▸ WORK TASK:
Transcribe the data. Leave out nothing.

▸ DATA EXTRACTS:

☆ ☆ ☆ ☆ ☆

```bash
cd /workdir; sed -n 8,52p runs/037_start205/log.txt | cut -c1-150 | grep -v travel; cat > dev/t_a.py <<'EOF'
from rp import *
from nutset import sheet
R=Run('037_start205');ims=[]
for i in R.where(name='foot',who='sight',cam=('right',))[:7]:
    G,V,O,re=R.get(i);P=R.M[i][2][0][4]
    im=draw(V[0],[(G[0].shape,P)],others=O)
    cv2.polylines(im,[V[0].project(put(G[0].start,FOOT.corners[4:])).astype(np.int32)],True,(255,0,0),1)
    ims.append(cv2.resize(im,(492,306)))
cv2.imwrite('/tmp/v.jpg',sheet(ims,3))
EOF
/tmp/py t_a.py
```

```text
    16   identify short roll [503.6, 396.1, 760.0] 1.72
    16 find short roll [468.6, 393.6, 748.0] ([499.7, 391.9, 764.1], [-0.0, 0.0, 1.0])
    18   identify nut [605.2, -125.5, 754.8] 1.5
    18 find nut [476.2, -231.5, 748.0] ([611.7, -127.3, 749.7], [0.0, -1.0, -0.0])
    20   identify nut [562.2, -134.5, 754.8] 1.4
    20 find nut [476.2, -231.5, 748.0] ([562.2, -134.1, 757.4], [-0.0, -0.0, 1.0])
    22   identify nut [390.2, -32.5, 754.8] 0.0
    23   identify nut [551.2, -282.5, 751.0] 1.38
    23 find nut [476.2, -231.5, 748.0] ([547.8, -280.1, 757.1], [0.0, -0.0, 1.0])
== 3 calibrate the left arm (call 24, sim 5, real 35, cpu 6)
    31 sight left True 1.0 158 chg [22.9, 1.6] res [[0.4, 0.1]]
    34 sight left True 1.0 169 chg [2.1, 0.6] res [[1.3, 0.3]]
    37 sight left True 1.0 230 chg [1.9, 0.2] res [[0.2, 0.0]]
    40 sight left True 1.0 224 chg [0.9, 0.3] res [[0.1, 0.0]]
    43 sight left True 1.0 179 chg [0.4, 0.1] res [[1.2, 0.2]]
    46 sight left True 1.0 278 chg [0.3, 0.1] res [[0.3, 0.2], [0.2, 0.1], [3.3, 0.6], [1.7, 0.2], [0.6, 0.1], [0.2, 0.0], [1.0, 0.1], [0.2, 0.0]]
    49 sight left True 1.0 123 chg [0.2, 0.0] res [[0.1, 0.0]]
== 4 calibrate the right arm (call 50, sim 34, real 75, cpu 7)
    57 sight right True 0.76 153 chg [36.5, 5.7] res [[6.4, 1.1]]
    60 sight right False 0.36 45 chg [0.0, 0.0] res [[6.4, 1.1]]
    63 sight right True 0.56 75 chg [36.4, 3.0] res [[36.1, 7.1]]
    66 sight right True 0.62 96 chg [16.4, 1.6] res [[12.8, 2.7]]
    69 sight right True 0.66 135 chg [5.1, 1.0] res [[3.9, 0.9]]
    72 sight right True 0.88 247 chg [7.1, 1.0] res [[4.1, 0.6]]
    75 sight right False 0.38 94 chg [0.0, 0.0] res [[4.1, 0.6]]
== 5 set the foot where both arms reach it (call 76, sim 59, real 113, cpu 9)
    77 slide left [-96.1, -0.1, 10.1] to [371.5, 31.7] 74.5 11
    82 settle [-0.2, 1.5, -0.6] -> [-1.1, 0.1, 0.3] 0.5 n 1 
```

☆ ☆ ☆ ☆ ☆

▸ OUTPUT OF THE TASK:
```bash
cd /workdir; sed -n 8,52p runs/037_start205/log.txt | cut -c1-150 | grep -v travel; cat > dev/t_a.py <<'EOF'
from rp import *
from nutset import sheet
R=Run('037_start205');ims=[]
for i in R.where(name='foot',who='sight',cam=('right',))[:7]:
    G,V,O,re=R.get(i);P=R.M[i][2][0][4]
    im=draw(V[0],[(G[0].shape,P)],others=O)
    cv2.polylines(im,[V[0].project(put(G[0].start,FOOT.corners[4:])).astype(np.int32)],True,(255,0,0),1)
    ims.append(cv2.resize(im,(492,306)))
cv2.imwrite('/tmp/v.jpg',sheet(ims,3))
EOF
/tmp/py t_a.py
```

```text
    16   identify short roll [503.6, 396.1, 760.0] 1.72
    16 find short roll [468.6, 393.6, 748.0] ([499.7, 391.9, 764.1], [-0.0, 0.0, 1.0])
    18   identify nut [605.2, -125.5, 754.8] 1.5
    18 find nut [476.2, -231.5, 748.0] ([611.7, -127.3, 749.7], [0.0, -1.0, -0.0])
    20   identify nut [562.2, -134.5, 754.8] 1.4
    20 find nut [476.2, -231.5, 748.0] ([562.2, -134.1, 757.4], [-0.0, -0.0, 1.0])
    22   identify nut [390.2, -32.5, 754.8] 0.0
    23   identify nut [551.2, -282.5, 751.0] 1.38
    23 find nut [476.2, -231.5, 748.0] ([547.8, -280.1, 757.1], [0.0, -0.0, 1.0])
== 3 calibrate the left arm (call 24, sim 5, real 35, cpu 6)
    31 sight left True 1.0 158 chg [22.9, 1.6] res [[0.4, 0.1]]
    34 sight left True 1.0 169 chg [2.1, 0.6] res [[1.3, 0.3]]
    37 sight left True 1.0 230 chg [1.9, 0.2] res [[0.2, 0.0]]
    40 sight left True 1.0 224 chg [0.9, 0.3] res [[0.1, 0.0]]
    43 sight left True 1.0 179 chg [0.4, 0.1] res [[1.2, 0.2]]
    46 sight left True 1.0 278 chg [0.3, 0.1] res [[0.3, 0.2], [0.2, 0.1], [3.3, 0.6], [1.7, 0.2], [0.6, 0.1], [0.2, 0.0], [1.0, 0.1], [0.2, 0.0]]
    49 sight left True 1.0 123 chg [0.2, 0.0] res [[0.1, 0.0]]
== 4 calibrate the right arm (call 50, sim 34, real 75, cpu 7)
    57 sight right True 0.76 153 chg [36.5, 5.7] res [[6.4, 1.1]]
    60 sight right False 0.36 45 chg [0.0, 0.0] res [[6.4, 1.1]]
    63 sight right True 0.56 75 chg [36.4, 3.0] res [[36.1, 7.1]]
    66 sight right True 0.62 96 chg [16.4, 1.6] res [[12.8, 2.7]]
    69 sight right True 0.66 135 chg [5.1, 1.0] res [[3.9, 0.9]]
    72 sight right True 0.88 247 chg [7.1, 1.0] res [[4.1, 0.6]]
    75 sight right False 0.38 94 chg [0.0, 0.0] res [[4.1, 0.6]]
== 5 set the foot where both arms reach it (call 76, sim 59, real 113, cpu 9)
    77 slide left [-96.1, -0.1, 10.1] to [371.5, 31.7] 74.5 11
    82 settle [-0.2, 1.5, -0.6] -> [-1.1, 0.1, 0.3] 0.5 n 1 
```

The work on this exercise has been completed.